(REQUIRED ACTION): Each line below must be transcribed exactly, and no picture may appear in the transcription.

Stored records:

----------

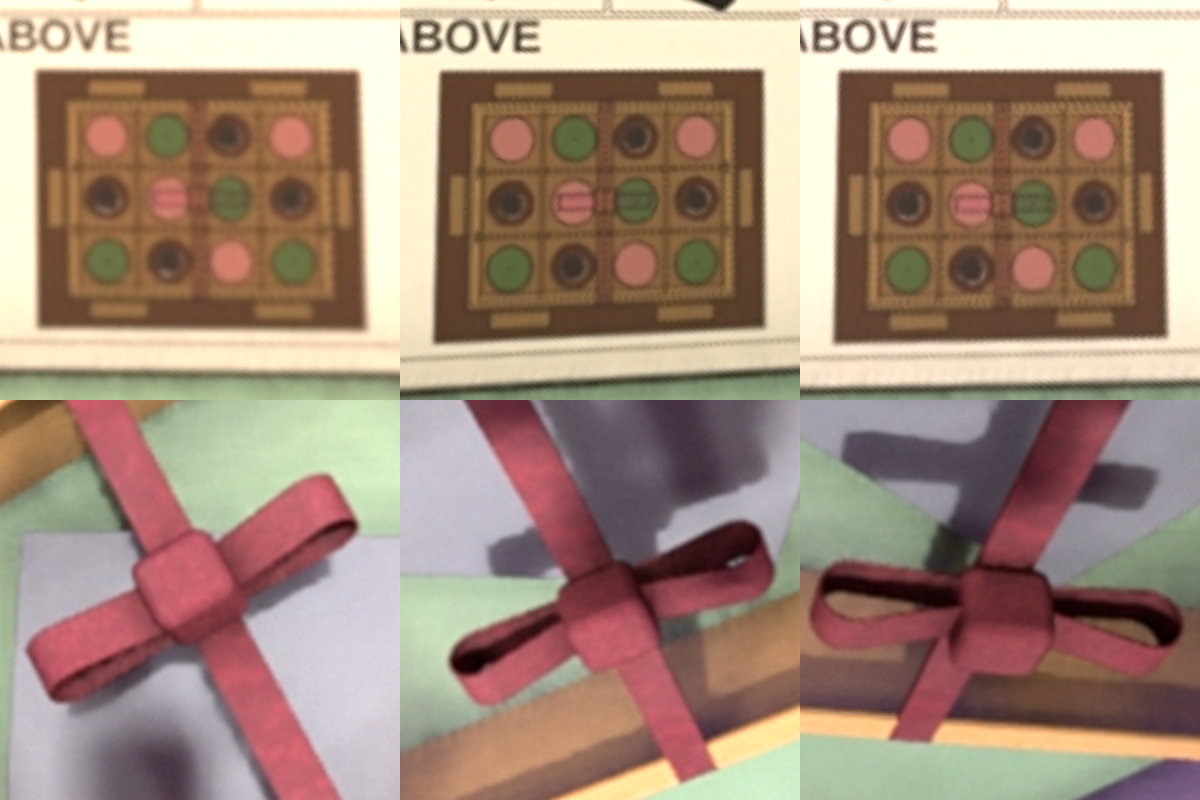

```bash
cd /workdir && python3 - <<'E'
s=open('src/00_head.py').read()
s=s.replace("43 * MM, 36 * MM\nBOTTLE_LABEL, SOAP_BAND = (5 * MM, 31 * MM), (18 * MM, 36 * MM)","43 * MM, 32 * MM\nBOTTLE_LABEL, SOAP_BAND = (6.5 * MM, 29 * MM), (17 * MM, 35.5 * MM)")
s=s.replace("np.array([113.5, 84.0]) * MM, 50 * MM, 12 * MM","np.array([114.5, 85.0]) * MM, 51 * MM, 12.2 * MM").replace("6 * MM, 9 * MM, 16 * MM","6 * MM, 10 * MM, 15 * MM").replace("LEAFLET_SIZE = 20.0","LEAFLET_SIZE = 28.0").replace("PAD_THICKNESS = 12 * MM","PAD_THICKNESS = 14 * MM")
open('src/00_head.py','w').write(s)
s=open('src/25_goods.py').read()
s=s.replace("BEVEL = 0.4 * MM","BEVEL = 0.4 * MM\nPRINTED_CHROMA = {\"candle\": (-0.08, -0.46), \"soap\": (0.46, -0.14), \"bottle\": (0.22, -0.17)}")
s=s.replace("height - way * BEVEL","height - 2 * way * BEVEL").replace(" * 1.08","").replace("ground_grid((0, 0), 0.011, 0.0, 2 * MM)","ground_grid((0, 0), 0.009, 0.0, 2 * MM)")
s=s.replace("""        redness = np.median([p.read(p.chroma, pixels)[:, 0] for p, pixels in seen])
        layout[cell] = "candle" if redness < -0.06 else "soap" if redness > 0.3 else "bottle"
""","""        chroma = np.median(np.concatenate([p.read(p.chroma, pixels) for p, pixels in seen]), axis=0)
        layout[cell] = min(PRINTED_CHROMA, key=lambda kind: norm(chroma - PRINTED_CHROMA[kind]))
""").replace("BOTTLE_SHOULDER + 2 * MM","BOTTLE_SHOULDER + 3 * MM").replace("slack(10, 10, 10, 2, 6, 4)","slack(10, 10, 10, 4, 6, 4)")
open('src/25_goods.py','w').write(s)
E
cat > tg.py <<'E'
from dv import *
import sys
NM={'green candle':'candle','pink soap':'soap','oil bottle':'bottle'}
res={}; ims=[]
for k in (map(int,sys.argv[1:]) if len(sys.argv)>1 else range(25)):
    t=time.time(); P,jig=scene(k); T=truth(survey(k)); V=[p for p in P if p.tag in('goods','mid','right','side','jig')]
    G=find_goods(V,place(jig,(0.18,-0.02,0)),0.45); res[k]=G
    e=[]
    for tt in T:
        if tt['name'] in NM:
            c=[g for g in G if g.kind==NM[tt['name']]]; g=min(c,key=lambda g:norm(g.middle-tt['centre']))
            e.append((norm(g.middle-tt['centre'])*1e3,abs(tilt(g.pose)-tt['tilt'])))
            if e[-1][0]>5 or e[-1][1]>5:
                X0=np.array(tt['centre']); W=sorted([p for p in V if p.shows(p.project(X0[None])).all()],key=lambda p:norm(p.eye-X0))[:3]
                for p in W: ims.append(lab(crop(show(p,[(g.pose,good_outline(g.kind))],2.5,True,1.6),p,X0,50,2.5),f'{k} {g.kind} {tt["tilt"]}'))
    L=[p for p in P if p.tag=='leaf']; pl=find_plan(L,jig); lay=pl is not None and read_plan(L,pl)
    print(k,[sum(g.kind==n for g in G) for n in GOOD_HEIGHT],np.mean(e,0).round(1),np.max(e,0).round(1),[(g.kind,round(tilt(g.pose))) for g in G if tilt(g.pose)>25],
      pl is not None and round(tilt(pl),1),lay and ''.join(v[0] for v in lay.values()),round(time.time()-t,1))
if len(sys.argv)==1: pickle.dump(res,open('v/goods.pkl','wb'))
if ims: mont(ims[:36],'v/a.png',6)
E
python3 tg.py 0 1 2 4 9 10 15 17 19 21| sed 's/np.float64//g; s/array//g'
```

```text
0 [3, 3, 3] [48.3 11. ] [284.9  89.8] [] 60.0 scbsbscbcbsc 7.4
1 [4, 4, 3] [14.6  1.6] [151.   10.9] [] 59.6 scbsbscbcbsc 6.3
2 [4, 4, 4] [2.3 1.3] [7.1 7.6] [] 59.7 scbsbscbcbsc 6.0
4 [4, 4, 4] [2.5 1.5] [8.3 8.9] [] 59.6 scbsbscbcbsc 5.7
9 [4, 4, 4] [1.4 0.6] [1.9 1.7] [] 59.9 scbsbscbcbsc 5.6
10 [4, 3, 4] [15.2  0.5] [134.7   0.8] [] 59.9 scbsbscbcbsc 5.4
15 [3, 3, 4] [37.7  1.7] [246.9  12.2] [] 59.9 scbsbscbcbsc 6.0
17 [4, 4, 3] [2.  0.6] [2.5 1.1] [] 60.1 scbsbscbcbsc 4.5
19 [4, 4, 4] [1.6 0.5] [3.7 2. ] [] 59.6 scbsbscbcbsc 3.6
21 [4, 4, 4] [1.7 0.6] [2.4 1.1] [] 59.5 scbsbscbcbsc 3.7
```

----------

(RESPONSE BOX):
```bash
cd /workdir && python3 - <<'E'
s=open('src/00_head.py').read()
s=s.replace("43 * MM, 36 * MM\nBOTTLE_LABEL, SOAP_BAND = (5 * MM, 31 * MM), (18 * MM, 36 * MM)","43 * MM, 32 * MM\nBOTTLE_LABEL, SOAP_BAND = (6.5 * MM, 29 * MM), (17 * MM, 35.5 * MM)")
s=s.replace("np.array([113.5, 84.0]) * MM, 50 * MM, 12 * MM","np.array([114.5, 85.0]) * MM, 51 * MM, 12.2 * MM").replace("6 * MM, 9 * MM, 16 * MM","6 * MM, 10 * MM, 15 * MM").replace("LEAFLET_SIZE = 20.0","LEAFLET_SIZE = 28.0").replace("PAD_THICKNESS = 12 * MM","PAD_THICKNESS = 14 * MM")
open('src/00_head.py','w').write(s)
s=open('src/25_goods.py').read()
s=s.replace("BEVEL = 0.4 * MM","BEVEL = 0.4 * MM\nPRINTED_CHROMA = {\"candle\": (-0.08, -0.46), \"soap\": (0.46, -0.14), \"bottle\": (0.22, -0.17)}")
s=s.replace("height - way * BEVEL","height - 2 * way * BEVEL").replace(" * 1.08","").replace("ground_grid((0, 0), 0.011, 0.0, 2 * MM)","ground_grid((0, 0), 0.009, 0.0, 2 * MM)")
s=s.replace("""        redness = np.median([p.read(p.chroma, pixels)[:, 0] for p, pixels in seen])
        layout[cell] = "candle" if redness < -0.06 else "soap" if redness > 0.3 else "bottle"
""","""        chroma = np.median(np.concatenate([p.read(p.chroma, pixels) for p, pixels in seen]), axis=0)
        layout[cell] = min(PRINTED_CHROMA, key=lambda kind: norm(chroma - PRINTED_CHROMA[kind]))
""").replace("BOTTLE_SHOULDER + 2 * MM","BOTTLE_SHOULDER + 3 * MM").replace("slack(10, 10, 10, 2, 6, 4)","slack(10, 10, 10, 4, 6, 4)")
open('src/25_goods.py','w').write(s)
E
cat > tg.py <<'E'
from dv import *
import sys
NM={'green candle':'candle','pink soap':'soap','oil bottle':'bottle'}
res={}; ims=[]
for k in (map(int,sys.argv[1:]) if len(sys.argv)>1 else range(25)):
    t=time.time(); P,jig=scene(k); T=truth(survey(k)); V=[p for p in P if p.tag in('goods','mid','right','side','jig')]
    G=find_goods(V,place(jig,(0.18,-0.02,0)),0.45); res[k]=G
    e=[]
    for tt in T:
        if tt['name'] in NM:
            c=[g for g in G if g.kind==NM[tt['name']]]; g=min(c,key=lambda g:norm(g.middle-tt['centre']))
            e.append((norm(g.middle-tt['centre'])*1e3,abs(tilt(g.pose)-tt['tilt'])))
            if e[-1][0]>5 or e[-1][1]>5:
                X0=np.array(tt['centre']); W=sorted([p for p in V if p.shows(p.project(X0[None])).all()],key=lambda p:norm(p.eye-X0))[:3]
                for p in W: ims.append(lab(crop(show(p,[(g.pose,good_outline(g.kind))],2.5,True,1.6),p,X0,50,2.5),f'{k} {g.kind} {tt["tilt"]}'))
    L=[p for p in P if p.tag=='leaf']; pl=find_plan(L,jig); lay=pl is not None and read_plan(L,pl)
    print(k,[sum(g.kind==n for g in G) for n in GOOD_HEIGHT],np.mean(e,0).round(1),np.max(e,0).round(1),[(g.kind,round(tilt(g.pose))) for g in G if tilt(g.pose)>25],
      pl is not None and round(tilt(pl),1),lay and ''.join(v[0] for v in lay.values()),round(time.time()-t,1))
if len(sys.argv)==1: pickle.dump(res,open('v/goods.pkl','wb'))
if ims: mont(ims[:36],'v/a.png',6)
E
python3 tg.py 0 1 2 4 9 10 15 17 19 21| sed 's/np.float64//g; s/array//g'
```

```text
0 [3, 3, 3] [48.3 11. ] [284.9  89.8] [] 60.0 scbsbscbcbsc 7.4
1 [4, 4, 3] [14.6  1.6] [151.   10.9] [] 59.6 scbsbscbcbsc 6.3
2 [4, 4, 4] [2.3 1.3] [7.1 7.6] [] 59.7 scbsbscbcbsc 6.0
4 [4, 4, 4] [2.5 1.5] [8.3 8.9] [] 59.6 scbsbscbcbsc 5.7
9 [4, 4, 4] [1.4 0.6] [1.9 1.7] [] 59.9 scbsbscbcbsc 5.6
10 [4, 3, 4] [15.2  0.5] [134.7   0.8] [] 59.9 scbsbscbcbsc 5.4
15 [3, 3, 4] [37.7  1.7] [246.9  12.2] [] 59.9 scbsbscbcbsc 6.0
17 [4, 4, 3] [2.  0.6] [2.5 1.1] [] 60.1 scbsbscbcbsc 4.5
19 [4, 4, 4] [1.6 0.5] [3.7 2. ] [] 59.6 scbsbscbcbsc 3.6
21 [4, 4, 4] [1.7 0.6] [2.4 1.1] [] 59.5 scbsbscbcbsc 3.7
```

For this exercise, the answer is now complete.